Downtown streets that were once empty after 5 p.m. on weekdays are now teeming with people, residents and visitors alike. And who can forget the aerial photos showing blue-clad throngs gathering throughout downtown Kansas City to celebrate the World Series Champions, the Kansas City Royals?

The Big Game may be taking place thousands of miles away, but the spotlight is shining just as brightly on Kansas City. And it’s been a long time coming.

Let’s Unlock Our Potential—Together

As Kansas City continues to celebrate an athletic achievement 50 years in the making, this comeback story is about so much more than sports.

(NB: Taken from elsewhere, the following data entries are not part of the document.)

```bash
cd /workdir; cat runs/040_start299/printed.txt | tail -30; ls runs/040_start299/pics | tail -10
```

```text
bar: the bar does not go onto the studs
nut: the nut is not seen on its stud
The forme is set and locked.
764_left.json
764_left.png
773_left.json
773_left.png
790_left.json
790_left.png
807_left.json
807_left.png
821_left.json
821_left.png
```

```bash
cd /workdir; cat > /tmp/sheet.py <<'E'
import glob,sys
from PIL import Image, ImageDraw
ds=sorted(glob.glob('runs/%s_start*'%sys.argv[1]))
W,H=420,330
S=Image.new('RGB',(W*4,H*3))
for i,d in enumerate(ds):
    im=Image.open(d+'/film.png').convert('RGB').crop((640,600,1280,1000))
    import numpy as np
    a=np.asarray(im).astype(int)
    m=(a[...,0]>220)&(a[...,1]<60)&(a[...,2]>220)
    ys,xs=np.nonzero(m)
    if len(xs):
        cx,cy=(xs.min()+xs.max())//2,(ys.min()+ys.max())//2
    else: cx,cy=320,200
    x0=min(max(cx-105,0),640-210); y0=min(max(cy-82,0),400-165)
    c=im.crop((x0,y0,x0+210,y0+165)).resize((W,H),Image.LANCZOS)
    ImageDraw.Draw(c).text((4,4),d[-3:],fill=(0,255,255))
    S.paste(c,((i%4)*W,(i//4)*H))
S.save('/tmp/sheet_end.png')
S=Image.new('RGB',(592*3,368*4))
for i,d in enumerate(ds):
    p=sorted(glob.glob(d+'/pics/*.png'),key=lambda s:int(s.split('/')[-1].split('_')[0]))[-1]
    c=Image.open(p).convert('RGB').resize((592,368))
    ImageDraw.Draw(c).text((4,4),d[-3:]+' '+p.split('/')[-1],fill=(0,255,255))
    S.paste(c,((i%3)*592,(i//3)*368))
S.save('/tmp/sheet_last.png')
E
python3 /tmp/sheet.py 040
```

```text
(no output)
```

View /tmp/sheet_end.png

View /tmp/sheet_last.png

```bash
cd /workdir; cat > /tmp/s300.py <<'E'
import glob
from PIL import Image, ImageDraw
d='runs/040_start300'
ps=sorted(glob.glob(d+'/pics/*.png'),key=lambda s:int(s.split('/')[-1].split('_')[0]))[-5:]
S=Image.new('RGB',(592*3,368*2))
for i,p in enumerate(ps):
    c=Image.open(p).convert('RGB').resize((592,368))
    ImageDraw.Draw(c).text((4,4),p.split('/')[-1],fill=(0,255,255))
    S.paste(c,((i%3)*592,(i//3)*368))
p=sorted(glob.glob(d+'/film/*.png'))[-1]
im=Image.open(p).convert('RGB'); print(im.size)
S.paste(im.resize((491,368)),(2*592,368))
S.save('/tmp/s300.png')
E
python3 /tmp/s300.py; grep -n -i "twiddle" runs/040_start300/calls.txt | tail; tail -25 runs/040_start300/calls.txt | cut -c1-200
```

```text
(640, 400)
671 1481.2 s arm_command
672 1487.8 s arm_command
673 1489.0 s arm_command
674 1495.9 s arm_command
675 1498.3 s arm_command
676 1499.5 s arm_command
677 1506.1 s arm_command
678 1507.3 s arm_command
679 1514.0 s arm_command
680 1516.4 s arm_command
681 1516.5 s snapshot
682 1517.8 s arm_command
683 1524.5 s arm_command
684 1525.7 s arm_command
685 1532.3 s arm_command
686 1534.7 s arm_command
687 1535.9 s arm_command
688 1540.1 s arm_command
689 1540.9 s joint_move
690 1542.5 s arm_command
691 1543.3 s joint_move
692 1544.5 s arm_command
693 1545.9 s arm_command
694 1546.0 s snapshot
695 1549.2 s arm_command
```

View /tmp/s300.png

Instead, it’s about perseverance and potential. The Chiefs’ front office ignored the naysayers and bet big on Mahomes. Kansas City metro residents have done the same time and again, bringing transformative projects like Union Station’s restoration and the streetcar to fruition.

Together, we’ve dismissed the doubters. We’ve reached down deep inside ourselves to come together as sports fans, as Kansas Citians, as people, to share in what we love and unleash the potential that’s coiled inside each of us.

Schamberger’s ode to all things Chiefs

Like Patrick Mahomes and the city itself, we each have the potential to write our own success stories. The Chiefs and Kansas City are palpable proof that greatness comes from within. Now, on the biggest stage in sports, that greatness is on full display. And it’s only the beginning of a legacy that shows no signs of concluding.

“I won’t try to predict the future, but I guarantee you that if there’s one thing I do know, it’s how to get better,” Mahomes wrote.

So do we, Kansas City. We’ve come a long way, haven’t we? Let’s bask in this moment. Together.